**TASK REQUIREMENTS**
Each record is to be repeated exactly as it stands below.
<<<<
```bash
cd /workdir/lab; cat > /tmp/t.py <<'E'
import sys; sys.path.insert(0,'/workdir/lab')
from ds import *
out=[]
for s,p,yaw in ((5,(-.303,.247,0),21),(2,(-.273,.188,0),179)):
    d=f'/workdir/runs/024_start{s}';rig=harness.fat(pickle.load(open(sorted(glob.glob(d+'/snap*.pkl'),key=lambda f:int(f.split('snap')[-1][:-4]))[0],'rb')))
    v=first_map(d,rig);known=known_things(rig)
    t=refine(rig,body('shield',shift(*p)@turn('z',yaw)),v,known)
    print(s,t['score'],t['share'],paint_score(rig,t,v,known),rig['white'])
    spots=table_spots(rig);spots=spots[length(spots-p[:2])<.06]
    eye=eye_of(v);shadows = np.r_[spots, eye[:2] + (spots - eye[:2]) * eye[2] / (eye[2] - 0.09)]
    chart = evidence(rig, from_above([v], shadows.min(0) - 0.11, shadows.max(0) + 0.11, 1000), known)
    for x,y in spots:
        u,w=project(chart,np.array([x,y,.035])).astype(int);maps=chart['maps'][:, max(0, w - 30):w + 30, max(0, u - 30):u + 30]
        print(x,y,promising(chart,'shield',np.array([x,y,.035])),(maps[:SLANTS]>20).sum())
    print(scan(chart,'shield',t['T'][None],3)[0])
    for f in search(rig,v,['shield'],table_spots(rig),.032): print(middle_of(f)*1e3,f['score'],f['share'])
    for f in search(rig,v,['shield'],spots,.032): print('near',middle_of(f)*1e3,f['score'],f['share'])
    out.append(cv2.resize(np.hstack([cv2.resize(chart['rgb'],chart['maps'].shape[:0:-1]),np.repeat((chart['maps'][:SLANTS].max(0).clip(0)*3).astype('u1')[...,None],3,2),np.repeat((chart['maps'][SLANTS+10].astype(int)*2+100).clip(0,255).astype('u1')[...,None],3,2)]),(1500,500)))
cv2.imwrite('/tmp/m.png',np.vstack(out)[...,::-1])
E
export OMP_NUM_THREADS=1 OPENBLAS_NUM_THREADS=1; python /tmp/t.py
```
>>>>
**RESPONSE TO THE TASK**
```bash
cd /workdir/lab; cat > /tmp/t.py <<'E'
import sys; sys.path.insert(0,'/workdir/lab')
from ds import *
out=[]
for s,p,yaw in ((5,(-.303,.247,0),21),(2,(-.273,.188,0),179)):
    d=f'/workdir/runs/024_start{s}';rig=harness.fat(pickle.load(open(sorted(glob.glob(d+'/snap*.pkl'),key=lambda f:int(f.split('snap')[-1][:-4]))[0],'rb')))
    v=first_map(d,rig);known=known_things(rig)
    t=refine(rig,body('shield',shift(*p)@turn('z',yaw)),v,known)
    print(s,t['score'],t['share'],paint_score(rig,t,v,known),rig['white'])
    spots=table_spots(rig);spots=spots[length(spots-p[:2])<.06]
    eye=eye_of(v);shadows = np.r_[spots, eye[:2] + (spots - eye[:2]) * eye[2] / (eye[2] - 0.09)]
    chart = evidence(rig, from_above([v], shadows.min(0) - 0.11, shadows.max(0) + 0.11, 1000), known)
    for x,y in spots:
        u,w=project(chart,np.array([x,y,.035])).astype(int);maps=chart['maps'][:, max(0, w - 30):w + 30, max(0, u - 30):u + 30]
        print(x,y,promising(chart,'shield',np.array([x,y,.035])),(maps[:SLANTS]>20).sum())
    print(scan(chart,'shield',t['T'][None],3)[0])
    for f in search(rig,v,['shield'],table_spots(rig),.032): print(middle_of(f)*1e3,f['score'],f['share'])
    for f in search(rig,v,['shield'],spots,.032): print('near',middle_of(f)*1e3,f['score'],f['share'])
    out.append(cv2.resize(np.hstack([cv2.resize(chart['rgb'],chart['maps'].shape[:0:-1]),np.repeat((chart['maps'][:SLANTS].max(0).clip(0)*3).astype('u1')[...,None],3,2),np.repeat((chart['maps'][SLANTS+10].astype(int)*2+100).clip(0,255).astype('u1')[...,None],3,2)]),(1500,500)))
cv2.imwrite('/tmp/m.png',np.vstack(out)[...,::-1])
E
export OMP_NUM_THREADS=1 OPENBLAS_NUM_THREADS=1; python /tmp/t.py
```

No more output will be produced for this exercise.